Karena begitu besar kasih-Nya kepada umat Israel Ia rela disesah dan disalib orang yang berdosa yang menurut pandangan orang-orang yang menyalibkan-Nya, padahal Ia tidak sedikitpun berbuat dosa. Ia yang direndahkan serendah-rendahnya sampai tidak ada lagi yang lebih rendah dari pada penyaliban itu.

 ”dan mereka akan membinasakan engkau beserta dengan pendudukmu dan pada tembokmu mereka tidak akan membiarkan satu batu pun tinggal terletak di atas batu yang lain, karena engkau tidak mengetahui saat, bilamana Allah melawat engkau.”  (Luk 19: 44) Kesedihan Yesus bukan saja karena kedosaan umat Israel yang tidak menanggapi Yesus sebagai sang Mesias tetapi karena Kasihnya yang begitu besar kepada umat Israel Yesus sangat sedih melihat dan mengetahui akibat dari dosanya itu.
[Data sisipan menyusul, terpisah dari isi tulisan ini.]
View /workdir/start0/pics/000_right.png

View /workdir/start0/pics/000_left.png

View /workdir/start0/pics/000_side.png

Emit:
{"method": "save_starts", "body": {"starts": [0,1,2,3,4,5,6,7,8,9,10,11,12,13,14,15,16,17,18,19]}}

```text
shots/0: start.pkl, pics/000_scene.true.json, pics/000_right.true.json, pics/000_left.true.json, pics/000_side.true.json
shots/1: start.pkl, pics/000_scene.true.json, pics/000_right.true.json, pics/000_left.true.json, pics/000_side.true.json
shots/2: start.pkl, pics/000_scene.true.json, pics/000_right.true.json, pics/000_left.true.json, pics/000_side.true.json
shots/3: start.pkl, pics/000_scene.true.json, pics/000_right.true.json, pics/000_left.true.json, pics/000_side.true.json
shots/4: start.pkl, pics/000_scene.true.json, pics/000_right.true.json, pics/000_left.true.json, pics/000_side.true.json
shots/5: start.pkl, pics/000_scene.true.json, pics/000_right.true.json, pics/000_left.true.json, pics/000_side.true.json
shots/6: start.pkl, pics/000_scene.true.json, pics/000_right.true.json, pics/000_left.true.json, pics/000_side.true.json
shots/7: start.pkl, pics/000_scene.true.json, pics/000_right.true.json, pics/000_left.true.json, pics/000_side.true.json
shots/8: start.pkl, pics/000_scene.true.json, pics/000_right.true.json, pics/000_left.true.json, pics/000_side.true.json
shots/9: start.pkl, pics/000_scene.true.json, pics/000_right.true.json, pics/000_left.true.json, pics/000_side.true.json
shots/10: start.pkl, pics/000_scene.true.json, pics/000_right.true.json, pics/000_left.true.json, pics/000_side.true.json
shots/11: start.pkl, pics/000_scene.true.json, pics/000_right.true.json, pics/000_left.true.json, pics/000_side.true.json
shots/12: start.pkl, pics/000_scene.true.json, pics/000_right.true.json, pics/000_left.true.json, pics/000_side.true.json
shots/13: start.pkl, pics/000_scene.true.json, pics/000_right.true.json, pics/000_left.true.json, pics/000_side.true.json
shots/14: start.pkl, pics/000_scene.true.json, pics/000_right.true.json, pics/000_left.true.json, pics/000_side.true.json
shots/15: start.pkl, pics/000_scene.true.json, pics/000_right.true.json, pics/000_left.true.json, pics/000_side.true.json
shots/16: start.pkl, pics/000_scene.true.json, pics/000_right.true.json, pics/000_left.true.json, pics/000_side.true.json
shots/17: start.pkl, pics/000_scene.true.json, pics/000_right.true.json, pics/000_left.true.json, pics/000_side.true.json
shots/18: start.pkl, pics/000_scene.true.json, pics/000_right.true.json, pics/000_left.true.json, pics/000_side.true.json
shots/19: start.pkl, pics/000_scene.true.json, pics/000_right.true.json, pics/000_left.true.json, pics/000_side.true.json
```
Mereka tidak tahu kapan waktunya Allah datang melawat mereka, ketika Allah melawat disaat mereka belum bertobat maka binasalah mereka semua tidak bersisa, tidak ada satu tempat apapun diatas bumi ini dimana tempat untuk berlindung seperti bagaimana digambarkan suatu tembok runtuh sampai rata dengan tanah yang tidak ada satupun batu yang berada diatas batu yang lain, hancur sehancur-hancurnya. Tetapi Allah maha pengasih, Ia tidak mau umat kesayangannya binasa oleh sebab itu Anak Domba yang Yesus Sendiri sebagai Putra Allah mengorbankan diri mati di kayu salib untuk menebus dosa-dosa manusia supaya mereka tidak binasa.